Penembakan itu terjadi tanpa komando perwira lebih tinggi atau atasan. Hasdarmawan sempat menghubungi atasannya kepala seksi operasional. Namun, panggilan lewat handy talkie itu tidak mendapat respon.
Setelah itu, Hasdarmawan dan pasukan keluar untuk membantu evakuasi tim Persebaya dalam mobil taktis, Barracuda. Pasukannya melepaskan lagi dua tembakan untuk mengurai massa yang sempat memblokade jalan mobil taktis.

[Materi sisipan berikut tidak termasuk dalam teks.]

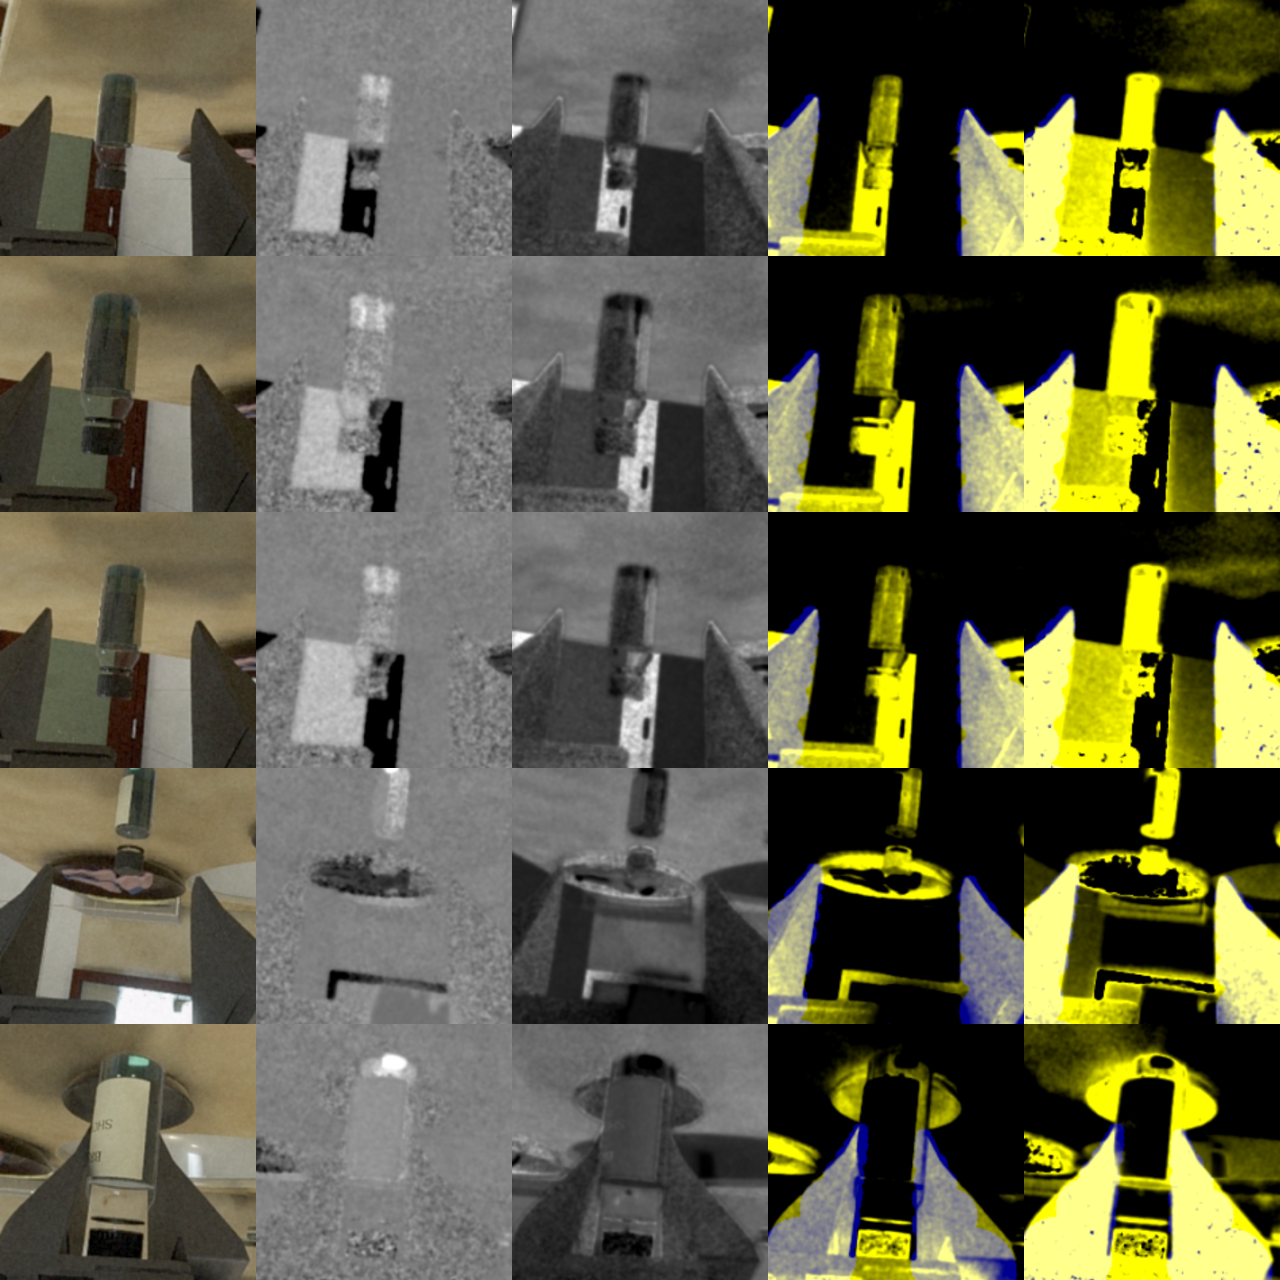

Sedangkan Bambang mengatakan, 29 polisi bertugas menjaga tim Persebaya dari hotel ke stadion dan sebaliknya. Seusai laga yang berakhir dengan kemenangan Persebaya itu, Bambang dan anak buahnya melindungi tim tamu yang bergegas menuju ruang ganti.
“Kami buat perlindungan dengan tameng di atas kepala karena sudah ada lemparan dan bertubi-tubi,” katanya.
Bambang melanjutkan, anggota polisi berusaha bertahan dan mencegah penonton yang mencoba menerobos. Petugas dan penonton berimpitan di lorong dan timbul kericuhan. Bambang melihat sejumlah anggota polisi terluka sehingga memerintahkan dua orang melepaskan tembakan gas air mata.
“Anggota (polisi) terbatas dan sebagian terluka sehingga saya perintahkan dua anggota lainnya menembakkan gas air mata,” katanya.
Seingat Bambang, ada lima tembakan yang dilepaskan dan mengarah ke tengah lapangan. Alasannya, di lapangan kian banyak penonton sudah memasuki arena tersebut.
Bambang tidak mengetahui mana yang lebih dahulu menembak gas air mata, apakah pasukannya atau pasukan Hasdarmawan. Penembakan terpaksa ditempuh karena anggota (polisi) mulai diserang.
“Kalau kami tidak menembakkan gas air mata, pertahanan bisa jebol sedangkan di dalam (ruang ganti) masih ada pemain,” ujarnya.
Adapun, terdakwa Wahyu menyatakan, panitia pelaksana tidak memberikan sosialisasi atau larangan penggunaan gas air mata dalam rapat koordinasi persiapan pertandingan pada 15 September 2022 dan 28 September 2022.
“Tidak pernah disampaikan (larangan gas air mata),” kata Wahyu.
Untuk pengamanan, Wahyu mengatakan, Polres Malang meminta bantuan pasukan ke Polda Jatim dan resor terdekat. Dalam surat permohonan, Wahyu tidak menulis perihal larangan senjata gas air mata.
Padahal, dalam berita acara pemeriksaan, Wahyu mengetahui adanya larangan senjata itu untuk pertandingan. Informasi adanya larangan itu datang dari kepala satuan intelkam Polres Malang di luar rapat koordinasi persiapan pertandingan.